En tiempos de, digamos, Cecil B. DeMille, hubiese sido imposible filmar desde el encierro. Hoy, sin embargo, con una cámara y un computador se puede hacer una película. No pasó mucho tiempo para que comenzaran a aparecer cortometrajes sobre el coronavirus, experiencias caseras que quedarán como ejercicios de una época. Hablamos de las obras urgentes e inmediatas; no de la avalancha de pro- ducciones sobre el covid-19 que se nos vendrá encima el 2021.
En abril, el gran Roger Corman hizo un llamado a tomar una cámara o un celular con el fin de realizar cortometrajes para lo que bautizó como Festival de Cine en Cuarentena. La productora Fábula estuvo detrás de «Hecho en casa» (Netflix), compuesto de cortos realizados por 17 cineastas. Y Mubi estrenó dos cortometrajes interesantes: «Strasbourg 1518», de Jonathan Glazer, consistente en coreografías grabadas en livings y habitaciones con la inspiración de una epidemia que, en el año 1518, hizo que la gente no pudiera dejar de bailar descontroladamente en las calles de Estrasburgo. E «In my Room», de la directora franco-senegalesa Mati Diop, quien evoca, desde su confinamiento, a su abuela recientemente fallecida.
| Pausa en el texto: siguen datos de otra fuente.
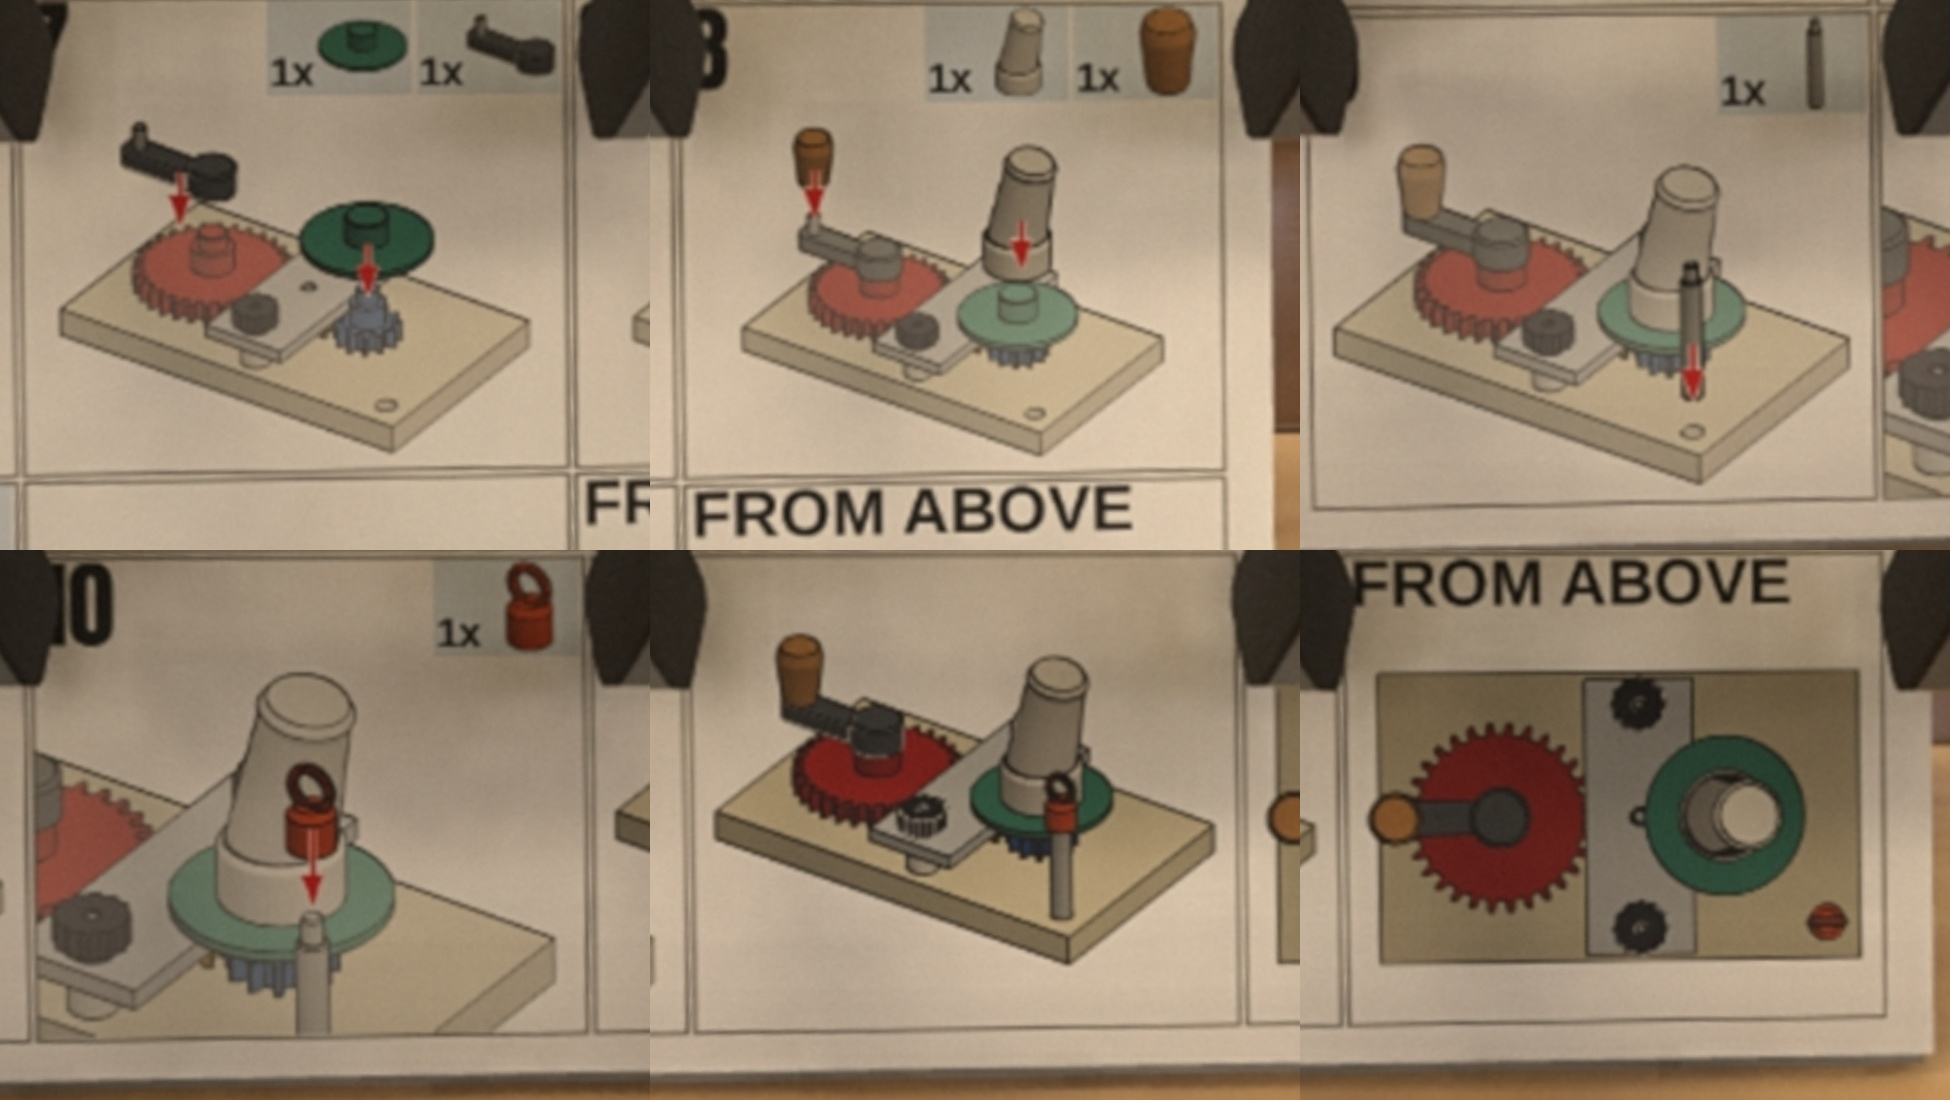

“¿Sabés cuántos pelotudos van a hacer películas sobre la pandemia?”. La pregunta retórica me la hizo por teléfono el cineasta de culto argentino Raúl Perrone un día de abril. Él siguió trabajando como si nada pasara, con la diferencia de que nunca salió de su casa. Tomó imágenes que tenía en su disco duro desde hace más de una década y con ellas armó una película titulada «Algunxs pibxs». Luego contactó a un par de adolescentes y les pidió que se grabaran con sus celulares mientras andaban en skate, fumaban marihuana y conversaban sobre «El hombre araña». Los dirigió por What’sApp. Así construyó «4TRO V3INT3». Son cintas experimentales hechas en cuarentena que ignoran el contexto pandémico. Ambas obras se estrenaron en octubre en la edición online del festival Doc Buenos Aires.
5.
“La pandemia nos devolvió a un estado de memoria y recuerdos”, observó la gran cineasta argentina Albertina Carri en una clase magistral que ofreció en noviembre en el contexto de FICViña. Las redes sociales corroboraron la idea. Fotografías de infancia, postales familiares y recuerdos sugeridos por Facebook son algunas de las señales de un fenómeno que probablemente tiene que ver con que el coronavirus nos enfrentó inevitablemente a la idea de la muerte. El encierro nos llevó al revisionismo, transformó nuestras historias en películas que podemos repasar aprovechando el clima emocional de los tiempos. Las estrategias de Netflix de captar espectadores remitiendo a la nostalgia triunfó por completo. Los visionados online alcanzaron la gloria en un año sin cines. Un amigo conspiranoico me dijo en un momento que creía que el virus fue creado por las compañías de streaming para terminar de aniquilar al cine como lo conocíamos. La tercera guerra mundial será por las pantallas.
Quien tuvo que pelear en contra de las circunstancias es Christopher Nolan, quien estrenó «Tenet», uno de sus largometrajes más caros y ambiciosos, en las ciudades que no cerraron salas. No le fue mal pero la pandemia terminó arruinando la fiesta de un blockbuster que aspiraba a marcar récords. Los riesgos de la ambición desmedida.
Seamos majaderos con la pregunta. ¿Volverán los cines? Por ahora tendremos que conformarnos con una apertura marcada por protocolos. Debo confesar que para un neurótico como yo el plan parece atractivo. Me tienta la idea de una butaca alejada de brazos colindantes y ruidos de popcorn. Aunque, por otra parte, sé que el cine es una experiencia colectiva que no amenaza la intimidad individual. Esa extraña paradoja lo vuelve fascinante. El cine es una siesta colectiva, un sueño compartido en medio de la oscuridad.